Per molti consumatori, la novità potrebbe trasformare il kiwi da semplice frutto “tra gli altri” a un vero alleato quotidiano della salute intestinale. L’indicazione ufficiale offre infatti un messaggio più chiaro e fondato alle famiglie e alle persone con problemi di stitichezza o irregolarità, favorendo alternative naturali ai trattamenti farmacologici quando non necessari.

Salute, abitudini e prevenzione
L’interesse per la regolarità intestinale non è un fenomeno isolato: negli ultimi anni i temi relativi all’intestino‑cervello, ai microbioti intestinali e alla relazione tra dieta e salute sono esplosi sia nella ricerca scientifica che nel dibattito pubblico. Sempre più esperti sottolineano come la funzione intestinale influenzi aspetti della salute generale incluso l’umore, la risposta immunitaria e la gestione dell’infiammazione sistemica.
In questo scenario, il riconoscimento ufficiale del kiwi come alimento che contribuisce alla funzione intestinale si colloca in un cambiamento culturale più ampio: quello che vede la frutta fresca non solo come nutrimento basilare, ma come strumento concreto di prevenzione e mantenimento della salute quotidiana.
Nonostante l’entusiasmo, alcuni critici del settore alimentare e nutrizionale avvertono che l’efficacia di un alimento specifico non può essere considerata una “bacchetta magica”: la funzione intestinale dipende da molteplici fattori – idratazione, movimento fisico, equilibrio dell’intero regime alimentare – e nessun solo alimento può sostituire un sano stile di vita. Tuttavia, nel contesto di una dieta equilibrata, l’inclusione regolare di kiwi verde può rappresentare un componente utile e scientificamente provato per facilitare la digestione e il transito intestinale.
Guardando al futuro, altri alimenti freschi potrebbero seguire l’esempio del kiwi, presentando dati scientifici solidi per ottenere indicazioni salutistiche ufficiali. Sarebbe un ulteriore passo verso una maggiore trasparenza nutrizionale e un consumo più consapevole, in cui ciò che mangiamo è davvero collegato alla nostra salute, come sempre auspicato da nutrizionisti e operatori sanitari.

Una svolta per la salute quotidiana
L’approvazione del kiwi verde da parte dell’Unione Europea e del Regno Unito come frutto capace di migliorare il transito intestinale rappresenta un evento significativo nel panorama alimentare e nutrizionale contemporaneo.

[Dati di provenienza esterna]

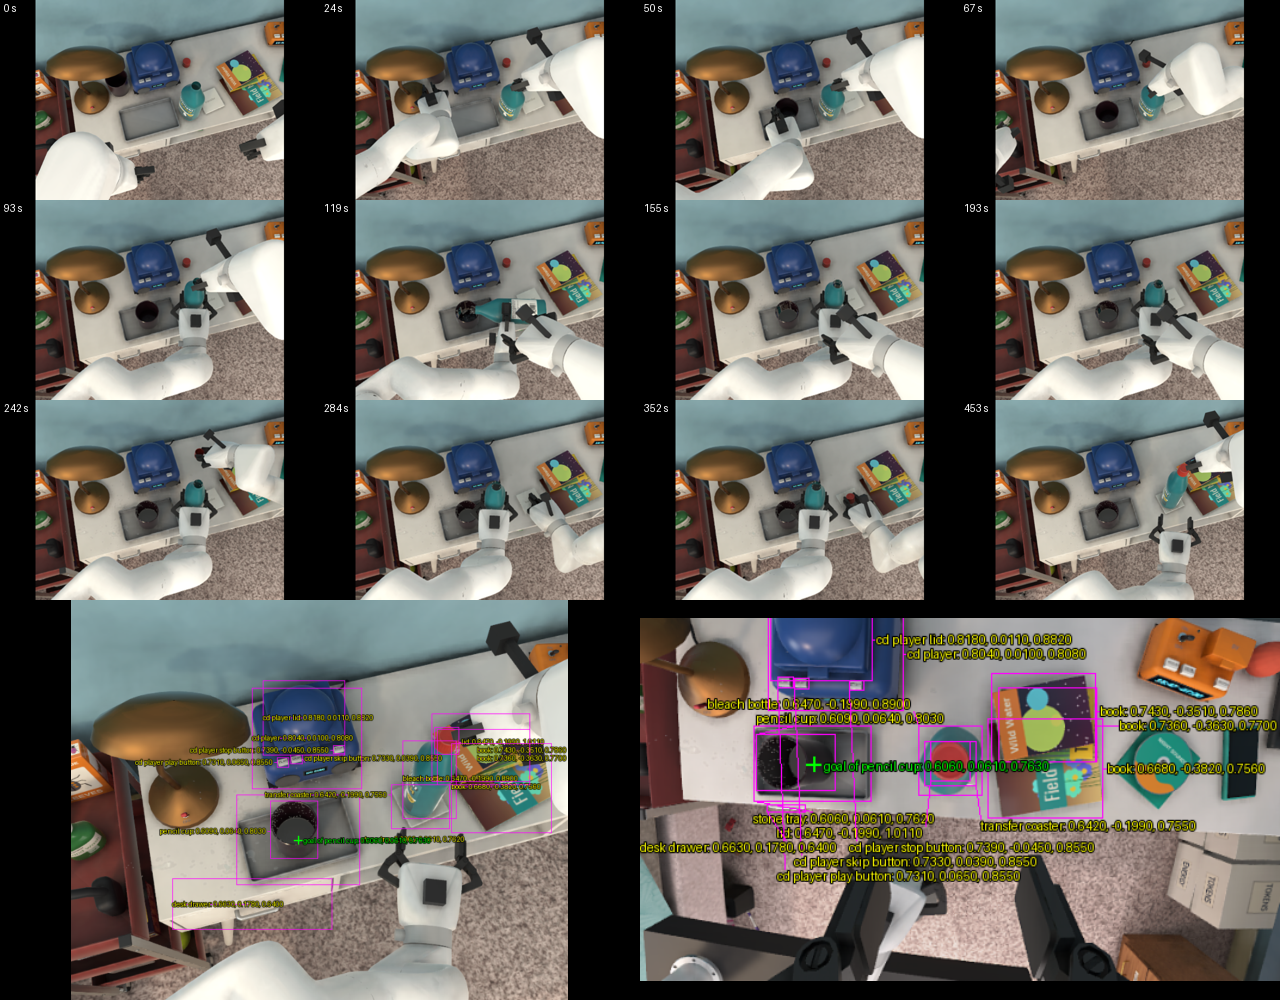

Va oltre i consueti messaggi pubblicitari: si tratta di un riconoscimento basato su evidenze scientifiche solide, che contribuisce a ridefinire il rapporto tra cibo, salute e prevenzione nella vita di tutti i giorni.
In un’epoca in cui la consapevolezza del ruolo degli alimenti nella salute è sempre più diffusa, il kiwi potrebbe diventare un simbolo di come frutti semplici, quotidiani e naturali possano offrire benefici reali e tangibili al nostro organismo, senza rinunciare al gusto e alla versatilità in cucina.